I don’t want to tell this story, really, but I will anyways.
On Wednesday afternoon I felt a strange burning on my left calf–in the area where my wound was from 10 days ago. Later that night after being on my feet for a few hours at some meetings, as I got undressed I realized that my lower leg was raw and swollen. I passed the night feverish and in increasing pain. By Thursday morning I realized that I needed to see a doctor, and soon.
It’s hard having just one leg, to have something go awry like this. Ambulation became nearly impossible, I couldn’t drive, I was getting increasingly scared about the hot red swelling spreading up my leg.
Long story short: I am on some antibiotics and I haven’t left the couch since returning home from the doctor. We are watching carefully for signs of further problems but so far all seems okay.

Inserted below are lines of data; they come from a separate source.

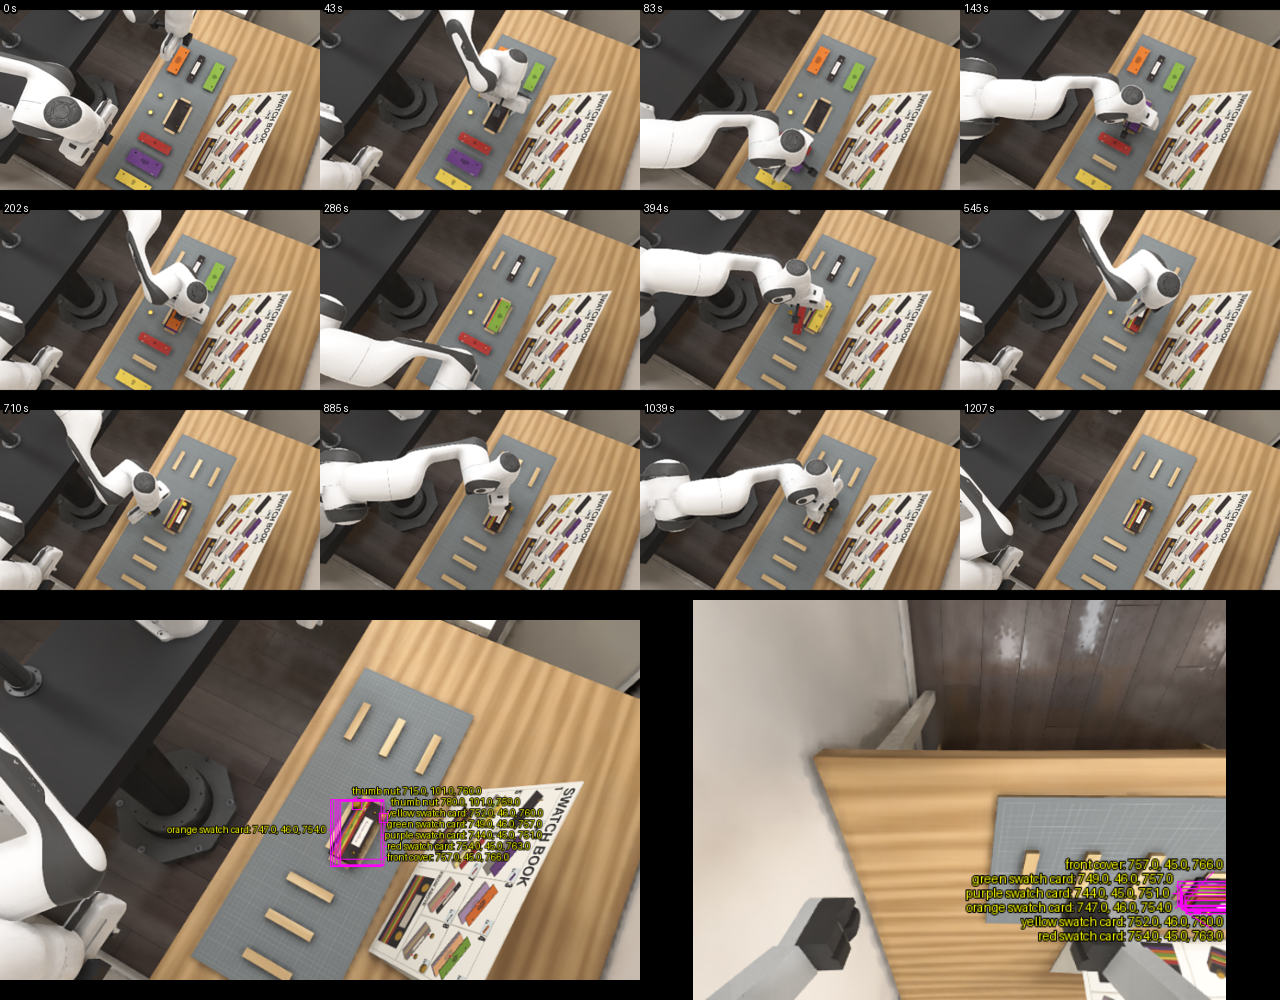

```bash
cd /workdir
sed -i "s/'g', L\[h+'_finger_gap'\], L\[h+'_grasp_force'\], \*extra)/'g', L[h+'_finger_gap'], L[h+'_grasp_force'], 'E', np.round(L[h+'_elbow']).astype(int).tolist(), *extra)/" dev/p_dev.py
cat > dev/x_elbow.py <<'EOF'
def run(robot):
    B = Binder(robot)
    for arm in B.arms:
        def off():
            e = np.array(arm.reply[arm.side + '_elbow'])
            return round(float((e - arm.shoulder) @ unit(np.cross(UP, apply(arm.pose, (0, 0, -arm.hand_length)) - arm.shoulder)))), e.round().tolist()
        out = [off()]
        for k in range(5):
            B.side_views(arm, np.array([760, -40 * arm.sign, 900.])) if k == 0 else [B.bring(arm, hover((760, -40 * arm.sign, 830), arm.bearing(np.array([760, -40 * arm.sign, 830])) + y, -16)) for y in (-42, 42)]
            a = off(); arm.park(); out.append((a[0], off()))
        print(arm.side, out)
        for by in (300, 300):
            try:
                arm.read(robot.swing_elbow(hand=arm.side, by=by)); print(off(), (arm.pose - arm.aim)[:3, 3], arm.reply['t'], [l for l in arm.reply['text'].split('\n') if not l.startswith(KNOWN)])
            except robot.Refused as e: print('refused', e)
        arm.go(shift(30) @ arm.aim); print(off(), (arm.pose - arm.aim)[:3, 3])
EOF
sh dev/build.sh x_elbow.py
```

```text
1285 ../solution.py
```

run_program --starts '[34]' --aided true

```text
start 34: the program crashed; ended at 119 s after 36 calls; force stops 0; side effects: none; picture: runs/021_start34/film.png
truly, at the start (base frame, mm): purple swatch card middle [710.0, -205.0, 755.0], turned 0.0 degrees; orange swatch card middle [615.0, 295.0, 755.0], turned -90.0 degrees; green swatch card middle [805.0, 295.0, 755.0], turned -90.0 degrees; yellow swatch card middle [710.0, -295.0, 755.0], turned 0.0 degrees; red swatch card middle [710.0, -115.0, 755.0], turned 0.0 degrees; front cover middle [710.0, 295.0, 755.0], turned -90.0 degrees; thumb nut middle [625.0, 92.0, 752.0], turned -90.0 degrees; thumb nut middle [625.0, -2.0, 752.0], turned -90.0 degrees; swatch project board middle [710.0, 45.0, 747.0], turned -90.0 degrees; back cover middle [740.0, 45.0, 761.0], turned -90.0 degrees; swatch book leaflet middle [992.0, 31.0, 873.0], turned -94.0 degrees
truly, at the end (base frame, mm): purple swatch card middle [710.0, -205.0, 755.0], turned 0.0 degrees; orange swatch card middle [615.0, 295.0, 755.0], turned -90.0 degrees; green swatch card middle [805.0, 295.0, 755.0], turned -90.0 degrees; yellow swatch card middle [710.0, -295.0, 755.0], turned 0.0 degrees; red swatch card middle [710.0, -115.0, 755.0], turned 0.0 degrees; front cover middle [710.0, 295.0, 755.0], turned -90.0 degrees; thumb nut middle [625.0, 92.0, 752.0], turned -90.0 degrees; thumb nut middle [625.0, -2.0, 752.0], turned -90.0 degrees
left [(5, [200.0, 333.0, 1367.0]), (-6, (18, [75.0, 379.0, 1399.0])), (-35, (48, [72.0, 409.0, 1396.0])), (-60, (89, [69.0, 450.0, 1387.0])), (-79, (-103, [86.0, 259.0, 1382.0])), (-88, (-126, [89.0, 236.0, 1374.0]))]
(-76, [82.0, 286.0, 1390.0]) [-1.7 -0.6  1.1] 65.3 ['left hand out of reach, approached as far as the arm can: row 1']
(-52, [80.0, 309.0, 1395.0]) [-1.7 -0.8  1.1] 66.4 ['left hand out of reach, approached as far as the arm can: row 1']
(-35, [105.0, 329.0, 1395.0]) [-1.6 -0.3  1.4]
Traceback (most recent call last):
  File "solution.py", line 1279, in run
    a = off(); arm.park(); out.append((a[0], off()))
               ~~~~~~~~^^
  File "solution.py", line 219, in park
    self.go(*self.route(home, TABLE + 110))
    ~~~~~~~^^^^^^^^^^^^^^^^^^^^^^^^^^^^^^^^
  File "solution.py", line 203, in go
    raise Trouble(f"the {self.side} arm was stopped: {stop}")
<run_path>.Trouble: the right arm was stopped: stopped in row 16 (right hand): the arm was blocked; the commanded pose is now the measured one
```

This incident has caused me to consider many things: the problems of antibiotic resistance, my vulnerability to infection, and my dependence on John & the kids. I find myself continuingly grateful for a spouse who keeps a job that he dislikes so I can have good health insurance.
But the overriding emotion for me, in all this, has been fear. I am scared of pain, of being bedridden, and of having my body be out of my control. Even as I write this there’s a big knot in my stomach. Because I remember another time when my leg was red and swollen and I started spending most of my days on the couch. Since then I don’t think there’s ever been a day that I have not felt afraid that it could happen again. To me. Or to one that I love.